Professors are busy people, and many are reporting in a Facebook group related to this topic that they are finding great joy using ChatGPT to perform mundane tasks, freeing up time for them to do more important things. For example, AI can greatly assist with writing syllabi, rubrics, lesson plans and so on. Heck, you can even run student work through AI to be marked up. The red-pen industry is going to go broke.

But are we headed for colleges where what is essentially plagiarism is accepted with a wink and a nod? It’s robot students writing for robot professors. Maybe a robot in a cap and gown can hand another robot in a cap and gown the degree on a steamy stage in May after four years of data swaps.

And isn’t that the issue – that what we’re condoning is plagiarism? (Though academic trendsters, or those who always hated writing to begin with, deny it.)

Because the ideal isn’t going to happen after the newness of AI fades.

The ideal is, a writer or professor works with AI to create greater works.
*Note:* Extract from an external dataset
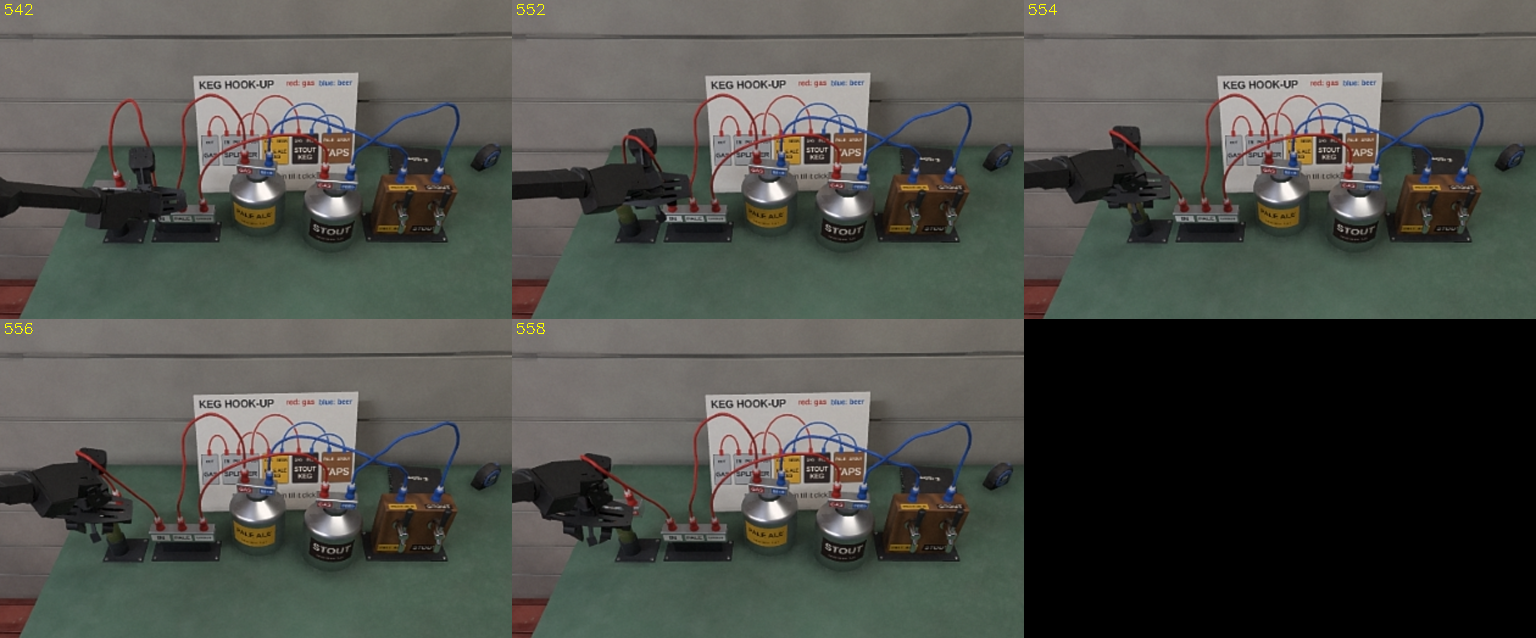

The AI makes suggestions, the human accepts some, rejects others. Some back-and-forth happens. But, soon enough, the back-and-forth won’t happen. AI will get even better, students and professors will feel even more time-crunched, and what will happen is a mere quid pro quo. We – student and professor – are both using AI. Let’s just accept what it spits out, pass the class, and move on.

(Despite that I’m “writing-adjacent” at this point in time, I do still feel that writing is the most important aspect of Journalism, even if the ultimate medium is audio or visual, and I’ve definitely put in my so-called 10,000 hours as a professional writer, and don’t want to come off as a curmudgeon. I’m not – I actually am considered a modern instructor because of my fluency with technology. This is not a reactionary essay, but a warning, nonetheless.)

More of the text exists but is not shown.